Researchers have discovered that chronic wounds may heal with more difficulty because microRNA may inhibit the ability of a protein that initiates the skin cells into the action of healing.
Chronic wounds may heal with more difficulty, because microRNA may inhibit the ability of a protein that signals the skin cells into the action of healing a wound, according to a recent discovery made by researchers at Ohio State University.
Chandan Sen, professor and vice chair for research in the Department of Surgery and senior author of the study, and his research team created ischemic and non-ischemic wounds on the skin of mice. The researchers then determined the levels of blood flow that were traveling to the wounds, finding that the ischemic wounds were hypoxic. This state led to the presence of the protein hypoxia inducible factor-1a, or HIF-1a in the ischemic wounds, which can turn genes on and off, and, in the case of the study, also appeared to influence the behavior of at least one microRNA, according to the researchers. The team then observed that “the presence of HIF-1a in low-oxygen conditions led to the activation of the miR-210,” and that microRNA lowered levels of the protein E2F3, which is used by the skin to heal wounds.
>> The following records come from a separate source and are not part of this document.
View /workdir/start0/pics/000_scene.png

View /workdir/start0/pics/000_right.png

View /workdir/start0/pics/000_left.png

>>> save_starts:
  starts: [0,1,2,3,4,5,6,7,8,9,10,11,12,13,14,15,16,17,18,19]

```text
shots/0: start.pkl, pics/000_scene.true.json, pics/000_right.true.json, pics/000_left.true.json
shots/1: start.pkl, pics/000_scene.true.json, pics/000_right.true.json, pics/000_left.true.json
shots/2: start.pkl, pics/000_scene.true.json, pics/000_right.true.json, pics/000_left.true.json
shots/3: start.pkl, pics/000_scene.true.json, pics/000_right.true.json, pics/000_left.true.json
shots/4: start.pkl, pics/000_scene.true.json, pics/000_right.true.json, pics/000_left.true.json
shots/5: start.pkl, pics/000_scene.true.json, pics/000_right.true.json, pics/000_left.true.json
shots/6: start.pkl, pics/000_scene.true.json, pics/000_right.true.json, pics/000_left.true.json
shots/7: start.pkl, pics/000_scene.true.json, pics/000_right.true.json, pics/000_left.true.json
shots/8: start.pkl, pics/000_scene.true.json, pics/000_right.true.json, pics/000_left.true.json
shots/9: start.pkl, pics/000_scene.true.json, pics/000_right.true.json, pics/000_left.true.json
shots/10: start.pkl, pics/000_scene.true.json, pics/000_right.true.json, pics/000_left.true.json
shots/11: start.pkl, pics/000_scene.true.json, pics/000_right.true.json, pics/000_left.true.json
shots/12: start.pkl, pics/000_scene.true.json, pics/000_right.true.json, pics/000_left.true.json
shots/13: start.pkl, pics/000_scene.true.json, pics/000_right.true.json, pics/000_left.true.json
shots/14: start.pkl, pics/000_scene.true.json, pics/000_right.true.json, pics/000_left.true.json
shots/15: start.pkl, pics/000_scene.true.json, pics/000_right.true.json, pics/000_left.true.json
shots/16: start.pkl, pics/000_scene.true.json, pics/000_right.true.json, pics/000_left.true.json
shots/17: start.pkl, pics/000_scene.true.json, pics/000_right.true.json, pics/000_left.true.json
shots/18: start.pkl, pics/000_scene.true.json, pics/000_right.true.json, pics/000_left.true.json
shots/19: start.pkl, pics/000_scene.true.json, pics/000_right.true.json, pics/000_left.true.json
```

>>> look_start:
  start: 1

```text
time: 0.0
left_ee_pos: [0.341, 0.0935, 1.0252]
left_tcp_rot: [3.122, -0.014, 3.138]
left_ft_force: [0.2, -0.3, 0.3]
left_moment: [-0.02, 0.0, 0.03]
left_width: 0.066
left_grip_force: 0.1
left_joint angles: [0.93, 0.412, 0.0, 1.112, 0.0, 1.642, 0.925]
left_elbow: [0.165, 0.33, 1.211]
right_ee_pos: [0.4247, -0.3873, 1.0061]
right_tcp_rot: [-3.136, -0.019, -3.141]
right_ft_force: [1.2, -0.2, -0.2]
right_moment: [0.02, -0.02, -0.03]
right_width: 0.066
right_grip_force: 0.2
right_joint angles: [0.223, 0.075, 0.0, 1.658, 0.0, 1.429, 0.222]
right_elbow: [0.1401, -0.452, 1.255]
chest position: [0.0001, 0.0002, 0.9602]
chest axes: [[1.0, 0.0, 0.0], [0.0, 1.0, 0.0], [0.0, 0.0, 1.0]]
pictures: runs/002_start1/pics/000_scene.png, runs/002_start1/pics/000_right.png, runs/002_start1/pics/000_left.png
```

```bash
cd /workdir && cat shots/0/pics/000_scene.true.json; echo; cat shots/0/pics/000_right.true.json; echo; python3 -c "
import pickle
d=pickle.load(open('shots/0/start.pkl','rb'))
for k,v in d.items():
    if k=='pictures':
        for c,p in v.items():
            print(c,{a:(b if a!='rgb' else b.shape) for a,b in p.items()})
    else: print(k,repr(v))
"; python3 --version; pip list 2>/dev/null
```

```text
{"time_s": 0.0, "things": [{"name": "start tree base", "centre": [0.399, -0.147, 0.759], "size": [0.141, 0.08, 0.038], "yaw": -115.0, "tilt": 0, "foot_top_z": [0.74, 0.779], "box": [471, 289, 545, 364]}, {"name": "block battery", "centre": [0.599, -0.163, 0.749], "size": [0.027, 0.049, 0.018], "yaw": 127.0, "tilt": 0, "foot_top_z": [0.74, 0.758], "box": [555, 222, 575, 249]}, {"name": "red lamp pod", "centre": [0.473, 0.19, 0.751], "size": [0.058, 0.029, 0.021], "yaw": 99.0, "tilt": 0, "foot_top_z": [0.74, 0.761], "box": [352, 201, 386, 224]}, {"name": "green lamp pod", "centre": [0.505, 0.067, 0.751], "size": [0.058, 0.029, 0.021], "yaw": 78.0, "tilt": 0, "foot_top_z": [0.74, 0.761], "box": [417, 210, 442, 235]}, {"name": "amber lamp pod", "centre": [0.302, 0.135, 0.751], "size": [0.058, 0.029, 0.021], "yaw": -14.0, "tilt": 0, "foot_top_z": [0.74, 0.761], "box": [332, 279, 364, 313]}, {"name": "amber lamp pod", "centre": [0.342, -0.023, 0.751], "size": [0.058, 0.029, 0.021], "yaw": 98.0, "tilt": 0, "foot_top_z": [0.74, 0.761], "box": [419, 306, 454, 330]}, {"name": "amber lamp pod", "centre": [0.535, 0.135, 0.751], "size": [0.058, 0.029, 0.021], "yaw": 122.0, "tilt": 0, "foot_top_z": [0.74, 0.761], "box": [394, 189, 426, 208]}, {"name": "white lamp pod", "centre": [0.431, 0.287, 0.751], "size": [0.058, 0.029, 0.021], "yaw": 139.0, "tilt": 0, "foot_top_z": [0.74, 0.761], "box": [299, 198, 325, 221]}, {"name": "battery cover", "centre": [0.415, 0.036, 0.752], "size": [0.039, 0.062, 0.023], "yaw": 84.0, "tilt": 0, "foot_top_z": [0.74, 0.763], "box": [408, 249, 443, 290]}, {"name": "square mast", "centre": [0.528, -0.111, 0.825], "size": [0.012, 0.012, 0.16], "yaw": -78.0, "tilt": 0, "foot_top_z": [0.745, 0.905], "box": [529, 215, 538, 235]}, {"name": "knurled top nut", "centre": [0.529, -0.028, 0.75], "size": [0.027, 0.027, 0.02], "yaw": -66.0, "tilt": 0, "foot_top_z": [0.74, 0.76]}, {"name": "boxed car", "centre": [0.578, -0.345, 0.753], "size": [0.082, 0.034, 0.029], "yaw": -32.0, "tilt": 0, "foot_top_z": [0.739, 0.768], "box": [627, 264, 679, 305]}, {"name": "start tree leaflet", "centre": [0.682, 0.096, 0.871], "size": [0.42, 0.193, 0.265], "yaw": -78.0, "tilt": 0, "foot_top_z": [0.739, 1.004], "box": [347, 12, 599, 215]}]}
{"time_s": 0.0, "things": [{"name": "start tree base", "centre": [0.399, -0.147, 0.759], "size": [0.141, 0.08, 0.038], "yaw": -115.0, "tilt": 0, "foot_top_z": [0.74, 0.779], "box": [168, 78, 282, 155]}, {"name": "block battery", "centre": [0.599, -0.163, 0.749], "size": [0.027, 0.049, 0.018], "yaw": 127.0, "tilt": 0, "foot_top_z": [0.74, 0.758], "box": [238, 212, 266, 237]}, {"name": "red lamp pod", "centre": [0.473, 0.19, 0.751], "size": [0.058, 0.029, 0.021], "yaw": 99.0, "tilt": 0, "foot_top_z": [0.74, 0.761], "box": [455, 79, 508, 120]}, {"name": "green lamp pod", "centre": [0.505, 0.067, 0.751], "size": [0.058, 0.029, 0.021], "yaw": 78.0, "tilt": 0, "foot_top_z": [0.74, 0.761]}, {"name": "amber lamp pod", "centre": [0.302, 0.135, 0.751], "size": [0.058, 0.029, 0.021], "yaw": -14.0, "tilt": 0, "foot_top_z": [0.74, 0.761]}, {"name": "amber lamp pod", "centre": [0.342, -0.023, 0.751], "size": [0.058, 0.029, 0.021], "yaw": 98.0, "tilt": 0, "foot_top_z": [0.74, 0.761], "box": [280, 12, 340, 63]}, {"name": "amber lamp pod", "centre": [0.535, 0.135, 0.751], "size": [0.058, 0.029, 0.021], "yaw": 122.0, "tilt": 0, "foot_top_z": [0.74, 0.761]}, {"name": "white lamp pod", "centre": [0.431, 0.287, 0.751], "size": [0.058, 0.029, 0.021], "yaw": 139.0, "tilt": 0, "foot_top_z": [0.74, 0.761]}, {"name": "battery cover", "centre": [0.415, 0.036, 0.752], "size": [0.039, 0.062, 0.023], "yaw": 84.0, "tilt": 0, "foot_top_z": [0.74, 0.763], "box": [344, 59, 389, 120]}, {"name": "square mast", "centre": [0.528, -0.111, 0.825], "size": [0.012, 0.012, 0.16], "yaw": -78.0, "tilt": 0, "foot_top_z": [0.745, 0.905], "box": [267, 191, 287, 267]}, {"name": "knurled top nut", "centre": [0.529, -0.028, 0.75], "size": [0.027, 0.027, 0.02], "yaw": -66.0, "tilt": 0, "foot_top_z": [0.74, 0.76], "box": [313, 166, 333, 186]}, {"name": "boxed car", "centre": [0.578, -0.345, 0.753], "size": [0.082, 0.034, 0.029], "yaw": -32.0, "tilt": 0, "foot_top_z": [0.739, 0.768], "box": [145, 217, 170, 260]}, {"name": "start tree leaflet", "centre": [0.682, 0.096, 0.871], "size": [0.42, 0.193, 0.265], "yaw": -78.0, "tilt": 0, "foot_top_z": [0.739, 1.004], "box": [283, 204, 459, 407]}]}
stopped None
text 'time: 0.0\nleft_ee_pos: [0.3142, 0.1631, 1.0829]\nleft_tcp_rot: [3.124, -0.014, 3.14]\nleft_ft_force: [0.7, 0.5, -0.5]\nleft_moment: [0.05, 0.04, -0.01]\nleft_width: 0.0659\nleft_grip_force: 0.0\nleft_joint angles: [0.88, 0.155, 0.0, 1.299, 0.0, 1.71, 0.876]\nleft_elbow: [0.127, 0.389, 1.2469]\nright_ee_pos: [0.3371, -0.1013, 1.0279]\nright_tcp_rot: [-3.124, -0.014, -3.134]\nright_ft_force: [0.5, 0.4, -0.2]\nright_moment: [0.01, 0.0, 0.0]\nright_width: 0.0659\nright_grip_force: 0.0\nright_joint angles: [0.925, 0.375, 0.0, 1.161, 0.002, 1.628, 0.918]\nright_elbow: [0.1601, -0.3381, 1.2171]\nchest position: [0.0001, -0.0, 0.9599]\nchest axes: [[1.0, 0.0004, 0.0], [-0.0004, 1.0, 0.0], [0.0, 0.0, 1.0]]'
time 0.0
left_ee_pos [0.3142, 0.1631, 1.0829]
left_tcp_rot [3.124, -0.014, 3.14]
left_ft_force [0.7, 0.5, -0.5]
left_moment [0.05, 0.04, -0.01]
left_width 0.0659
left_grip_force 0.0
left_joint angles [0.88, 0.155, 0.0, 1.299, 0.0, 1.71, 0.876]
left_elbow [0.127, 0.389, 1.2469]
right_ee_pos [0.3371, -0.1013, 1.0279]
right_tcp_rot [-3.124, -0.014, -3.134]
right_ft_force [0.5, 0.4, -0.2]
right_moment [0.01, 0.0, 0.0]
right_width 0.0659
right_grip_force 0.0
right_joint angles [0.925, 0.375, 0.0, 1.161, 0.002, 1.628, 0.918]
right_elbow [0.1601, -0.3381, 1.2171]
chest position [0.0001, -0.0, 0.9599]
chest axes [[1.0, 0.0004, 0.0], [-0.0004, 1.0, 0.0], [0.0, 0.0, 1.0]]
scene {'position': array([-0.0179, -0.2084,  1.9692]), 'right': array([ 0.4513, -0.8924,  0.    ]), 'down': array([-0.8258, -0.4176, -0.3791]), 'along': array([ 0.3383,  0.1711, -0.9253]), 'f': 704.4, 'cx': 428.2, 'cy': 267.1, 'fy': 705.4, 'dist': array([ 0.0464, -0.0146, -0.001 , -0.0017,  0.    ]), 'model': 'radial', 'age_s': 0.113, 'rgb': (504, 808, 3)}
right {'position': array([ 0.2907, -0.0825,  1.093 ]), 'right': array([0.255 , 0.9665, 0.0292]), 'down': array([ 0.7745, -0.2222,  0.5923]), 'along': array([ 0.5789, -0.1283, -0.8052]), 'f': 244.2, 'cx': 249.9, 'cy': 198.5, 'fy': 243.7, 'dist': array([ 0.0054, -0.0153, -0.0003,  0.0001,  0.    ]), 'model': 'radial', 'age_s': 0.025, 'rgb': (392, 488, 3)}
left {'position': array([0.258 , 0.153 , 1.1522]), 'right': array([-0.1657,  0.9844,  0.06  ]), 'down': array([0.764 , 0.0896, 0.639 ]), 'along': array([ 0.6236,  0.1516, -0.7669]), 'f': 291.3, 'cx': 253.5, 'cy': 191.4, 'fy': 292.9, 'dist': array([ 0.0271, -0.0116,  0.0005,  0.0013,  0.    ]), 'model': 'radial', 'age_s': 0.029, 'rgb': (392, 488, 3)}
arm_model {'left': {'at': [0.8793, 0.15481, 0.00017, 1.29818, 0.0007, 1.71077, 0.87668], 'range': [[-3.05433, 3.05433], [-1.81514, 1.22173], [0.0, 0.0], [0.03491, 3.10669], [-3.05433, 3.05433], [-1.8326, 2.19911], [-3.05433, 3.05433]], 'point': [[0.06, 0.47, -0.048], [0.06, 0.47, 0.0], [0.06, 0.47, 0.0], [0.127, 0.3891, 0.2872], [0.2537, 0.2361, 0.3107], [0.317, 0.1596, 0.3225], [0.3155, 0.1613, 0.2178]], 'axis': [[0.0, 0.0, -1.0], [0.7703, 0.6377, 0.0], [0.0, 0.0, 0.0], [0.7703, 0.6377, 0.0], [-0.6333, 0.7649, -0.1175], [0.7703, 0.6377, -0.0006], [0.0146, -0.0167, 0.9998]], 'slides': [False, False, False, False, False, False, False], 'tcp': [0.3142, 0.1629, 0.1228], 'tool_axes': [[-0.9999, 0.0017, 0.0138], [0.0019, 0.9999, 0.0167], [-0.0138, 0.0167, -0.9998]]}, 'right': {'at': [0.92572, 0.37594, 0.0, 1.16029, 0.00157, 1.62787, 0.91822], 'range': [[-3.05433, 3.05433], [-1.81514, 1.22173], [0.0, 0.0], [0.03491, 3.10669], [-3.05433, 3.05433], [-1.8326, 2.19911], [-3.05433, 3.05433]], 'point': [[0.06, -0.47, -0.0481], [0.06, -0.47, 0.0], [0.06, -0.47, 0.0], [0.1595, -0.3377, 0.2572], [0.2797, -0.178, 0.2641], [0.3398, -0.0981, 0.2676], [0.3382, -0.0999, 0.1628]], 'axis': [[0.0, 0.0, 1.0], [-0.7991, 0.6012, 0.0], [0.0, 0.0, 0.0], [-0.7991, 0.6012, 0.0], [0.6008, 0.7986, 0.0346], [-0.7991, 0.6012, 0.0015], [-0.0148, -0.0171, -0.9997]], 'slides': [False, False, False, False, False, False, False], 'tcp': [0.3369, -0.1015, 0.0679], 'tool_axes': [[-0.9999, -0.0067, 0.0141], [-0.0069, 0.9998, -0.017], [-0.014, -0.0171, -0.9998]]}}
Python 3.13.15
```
In an additional step, the research team inserted the experimental drug antagomir—a synthetic molecule that renders microRNAs inactive and that was designed, for this study, to act specifically on miR-210—into the cells. This action lowered the miR-210 levels while raising the E2F3 protein levels, which increased the growth of skin cells significantly. However, “when the miR-210 levels were artificially raised using a molecule that mimics its behavior, the skin cells’ growth was compromised.”
“MicroRNAs are induced only by certain conditions. They have specific profiles in the daily biology of a given organ, but under conditions of an injury, certain microRNAs wake up,” Sen said. “Once it sees hypoxia, miR-210 wakes up, and then it governs what happens with the E2F3 protein after that.”